A arrecadação com tarifas aumentou em US$ 19 bilhões por mês em relação ao ano passado. Embora isso compense parcialmente o custo dos recentes cortes de impostos de Trump, o país ainda tem um grande déficit orçamentário. E Trump planeja usar boa parte dessa receita extra para compensar os perdedores — como os fazendeiros — transformando as tarifas em um imposto regressivo.
O déficit comercial está se ampliando, o investimento ainda não se materializou e a prometida revitalização da manufatura continua sendo uma miragem.
Até agora, as empresas americanas têm absorvido a maior parte do custo das tarifas. Margens de lucro gordas e estoques importados antes da entrada em vigor das tarifas ajudaram. Mas, à medida que esses amortecedores diminuem, os preços devem subir. O Budget Lab de Yale estima que as tarifas reduzirão a renda das famílias em cerca de US$ 2,4 mil por ano.
Como a implementação escalonada das medidas de Trump espalha os aumentos por vários trimestres, o que poderia ter sido um choque pontual corre o risco de se transformar em uma inflação persistentemente mais alta.
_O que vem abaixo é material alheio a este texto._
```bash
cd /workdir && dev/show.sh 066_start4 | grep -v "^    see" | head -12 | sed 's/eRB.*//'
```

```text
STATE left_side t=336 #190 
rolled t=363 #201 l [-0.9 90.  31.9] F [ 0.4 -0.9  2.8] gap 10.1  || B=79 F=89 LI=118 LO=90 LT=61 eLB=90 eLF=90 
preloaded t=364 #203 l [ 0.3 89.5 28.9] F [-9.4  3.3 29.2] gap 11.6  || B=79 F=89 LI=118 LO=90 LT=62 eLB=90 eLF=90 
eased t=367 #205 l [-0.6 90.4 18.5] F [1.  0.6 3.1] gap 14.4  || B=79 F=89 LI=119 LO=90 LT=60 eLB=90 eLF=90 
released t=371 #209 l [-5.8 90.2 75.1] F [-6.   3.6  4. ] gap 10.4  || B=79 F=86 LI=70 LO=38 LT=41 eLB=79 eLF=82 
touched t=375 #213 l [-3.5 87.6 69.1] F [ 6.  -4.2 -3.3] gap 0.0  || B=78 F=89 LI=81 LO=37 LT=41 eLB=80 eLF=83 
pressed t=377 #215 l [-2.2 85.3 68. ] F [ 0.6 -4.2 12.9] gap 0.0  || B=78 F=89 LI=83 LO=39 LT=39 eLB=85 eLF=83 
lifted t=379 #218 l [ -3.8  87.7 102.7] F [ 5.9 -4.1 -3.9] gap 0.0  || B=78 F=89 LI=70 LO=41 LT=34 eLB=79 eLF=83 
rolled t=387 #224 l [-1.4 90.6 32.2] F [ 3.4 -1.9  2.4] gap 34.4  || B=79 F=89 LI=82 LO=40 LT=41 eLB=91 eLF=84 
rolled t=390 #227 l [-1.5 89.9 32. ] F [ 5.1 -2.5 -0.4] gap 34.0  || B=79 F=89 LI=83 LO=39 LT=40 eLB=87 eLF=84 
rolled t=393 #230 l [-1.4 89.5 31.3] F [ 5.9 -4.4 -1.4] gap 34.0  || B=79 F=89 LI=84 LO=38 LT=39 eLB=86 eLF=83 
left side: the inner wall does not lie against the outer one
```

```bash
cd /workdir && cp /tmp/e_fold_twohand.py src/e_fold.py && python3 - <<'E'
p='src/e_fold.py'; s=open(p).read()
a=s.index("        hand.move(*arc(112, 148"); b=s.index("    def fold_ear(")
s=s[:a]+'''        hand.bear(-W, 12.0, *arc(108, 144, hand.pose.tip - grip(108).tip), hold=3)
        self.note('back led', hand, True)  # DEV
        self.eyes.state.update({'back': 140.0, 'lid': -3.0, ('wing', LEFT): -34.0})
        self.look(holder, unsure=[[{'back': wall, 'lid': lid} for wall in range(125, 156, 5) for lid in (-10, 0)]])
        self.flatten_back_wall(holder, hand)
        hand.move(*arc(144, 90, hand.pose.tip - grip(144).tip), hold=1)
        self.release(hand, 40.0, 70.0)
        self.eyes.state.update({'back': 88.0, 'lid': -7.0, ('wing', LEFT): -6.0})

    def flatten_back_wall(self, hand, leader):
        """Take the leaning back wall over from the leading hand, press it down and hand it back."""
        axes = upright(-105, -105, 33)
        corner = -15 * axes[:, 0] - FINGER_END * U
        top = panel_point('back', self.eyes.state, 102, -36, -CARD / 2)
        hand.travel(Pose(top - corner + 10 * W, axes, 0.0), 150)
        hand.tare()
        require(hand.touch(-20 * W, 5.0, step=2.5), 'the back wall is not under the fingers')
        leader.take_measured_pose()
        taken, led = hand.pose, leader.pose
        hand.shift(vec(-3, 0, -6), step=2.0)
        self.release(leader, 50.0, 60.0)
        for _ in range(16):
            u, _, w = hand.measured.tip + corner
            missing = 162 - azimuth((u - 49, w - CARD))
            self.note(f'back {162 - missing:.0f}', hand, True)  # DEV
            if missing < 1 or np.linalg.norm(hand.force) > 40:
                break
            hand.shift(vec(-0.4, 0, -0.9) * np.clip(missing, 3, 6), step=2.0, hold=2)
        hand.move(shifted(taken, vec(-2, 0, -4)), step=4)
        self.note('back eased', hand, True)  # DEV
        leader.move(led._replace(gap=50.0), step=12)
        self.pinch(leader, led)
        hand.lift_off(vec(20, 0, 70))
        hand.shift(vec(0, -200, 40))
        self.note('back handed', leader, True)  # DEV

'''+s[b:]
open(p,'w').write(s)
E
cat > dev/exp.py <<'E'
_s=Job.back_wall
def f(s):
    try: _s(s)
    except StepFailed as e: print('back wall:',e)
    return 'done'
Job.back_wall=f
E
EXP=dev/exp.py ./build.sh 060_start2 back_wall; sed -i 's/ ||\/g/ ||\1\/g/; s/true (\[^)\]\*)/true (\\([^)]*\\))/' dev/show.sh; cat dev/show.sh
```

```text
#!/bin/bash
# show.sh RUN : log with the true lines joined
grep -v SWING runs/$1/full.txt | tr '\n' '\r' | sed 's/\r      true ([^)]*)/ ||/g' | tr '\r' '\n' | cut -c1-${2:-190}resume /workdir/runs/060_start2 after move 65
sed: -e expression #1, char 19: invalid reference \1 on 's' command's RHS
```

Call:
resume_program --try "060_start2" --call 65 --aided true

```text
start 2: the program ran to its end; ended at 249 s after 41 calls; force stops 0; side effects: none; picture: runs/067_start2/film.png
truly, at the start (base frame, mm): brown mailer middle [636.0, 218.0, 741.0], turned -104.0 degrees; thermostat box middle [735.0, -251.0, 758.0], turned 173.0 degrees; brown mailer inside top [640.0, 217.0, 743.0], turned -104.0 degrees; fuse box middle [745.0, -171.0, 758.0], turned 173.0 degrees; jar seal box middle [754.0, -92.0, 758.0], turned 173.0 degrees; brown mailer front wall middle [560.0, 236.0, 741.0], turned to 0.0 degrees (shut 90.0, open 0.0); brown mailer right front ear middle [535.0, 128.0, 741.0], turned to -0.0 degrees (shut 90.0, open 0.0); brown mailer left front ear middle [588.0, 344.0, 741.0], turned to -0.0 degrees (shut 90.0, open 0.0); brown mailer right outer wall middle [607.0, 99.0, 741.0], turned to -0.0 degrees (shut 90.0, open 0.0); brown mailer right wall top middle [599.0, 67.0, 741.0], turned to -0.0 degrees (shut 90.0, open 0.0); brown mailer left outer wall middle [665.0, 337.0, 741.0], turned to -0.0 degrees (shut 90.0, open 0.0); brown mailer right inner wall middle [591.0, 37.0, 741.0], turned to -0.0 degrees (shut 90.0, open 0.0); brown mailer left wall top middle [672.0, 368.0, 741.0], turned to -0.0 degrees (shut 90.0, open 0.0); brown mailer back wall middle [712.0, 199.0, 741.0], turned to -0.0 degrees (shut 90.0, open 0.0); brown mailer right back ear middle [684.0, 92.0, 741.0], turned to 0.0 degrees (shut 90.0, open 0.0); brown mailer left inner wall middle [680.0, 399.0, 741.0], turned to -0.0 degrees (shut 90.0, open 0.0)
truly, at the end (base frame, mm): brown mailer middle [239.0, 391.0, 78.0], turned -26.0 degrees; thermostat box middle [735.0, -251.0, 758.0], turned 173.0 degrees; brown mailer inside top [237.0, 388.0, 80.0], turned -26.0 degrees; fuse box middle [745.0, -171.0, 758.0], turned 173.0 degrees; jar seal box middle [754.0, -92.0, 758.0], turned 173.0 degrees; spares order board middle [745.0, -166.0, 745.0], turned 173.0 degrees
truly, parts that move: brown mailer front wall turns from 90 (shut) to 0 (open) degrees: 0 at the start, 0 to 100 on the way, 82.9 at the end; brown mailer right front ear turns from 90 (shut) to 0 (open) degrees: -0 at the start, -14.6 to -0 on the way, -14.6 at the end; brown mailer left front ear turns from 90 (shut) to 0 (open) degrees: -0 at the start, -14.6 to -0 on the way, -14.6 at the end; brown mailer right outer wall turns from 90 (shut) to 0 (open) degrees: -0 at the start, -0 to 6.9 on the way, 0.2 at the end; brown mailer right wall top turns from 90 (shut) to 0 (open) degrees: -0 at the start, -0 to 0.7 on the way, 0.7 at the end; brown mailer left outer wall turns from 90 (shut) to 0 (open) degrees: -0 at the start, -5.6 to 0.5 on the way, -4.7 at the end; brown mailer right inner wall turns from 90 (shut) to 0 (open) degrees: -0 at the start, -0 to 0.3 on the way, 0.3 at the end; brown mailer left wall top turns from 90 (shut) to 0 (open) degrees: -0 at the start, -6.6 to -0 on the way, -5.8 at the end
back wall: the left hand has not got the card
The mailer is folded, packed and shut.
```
Com as expectativas de inflação de curto prazo já subindo, isso pode levar o Federal Reserve a manter juros mais altos por mais tempo — o que, com o tempo, prejudicará a demanda.
A forma como outros países lidam com as tarifas americanas — e com o excesso industrial da China — moldará a próxima fase do comércio global. Alguns já estão começando a erguer suas próprias barreiras. O México planeja uma tarifa de 50% sobre carros chineses. A União Europeia se prepara para se juntar aos EUA e ao Canadá no combate ao aço chinês barato, cortando cotas de importação e elevando tarifas. No Sudeste Asiático, o fluxo de produtos chineses está levando governos a considerar novas salvaguardas.
Ainda assim, a lógica da abertura continua exercendo força. Pequenas economias estão se unindo para manter o comércio ativo.
Nova Zelândia, Cingapura e Emirados Árabes Unidos criaram a Future of Investment and Trade Partnership, uma coalizão de 14 países. O Regional Comprehensive Economic Partnership (RCEP), um amplo pacto asiático que inclui a China, estuda a entrada de novos membros e uma integração mais profunda. A União Europeia e os países do CPTPP — um acordo transpacífico que inclui Austrália, Canadá, Japão e México — podem tentar alinhar seus padrões e expandir a cooperação.
Mesmo governos céticos em relação à globalização, como Índia e Indonésia, falam sobre a necessidade de defender o comércio. A ordem liberal pode estar sem líder, mas ainda não perdeu seus discípulos (The Economist)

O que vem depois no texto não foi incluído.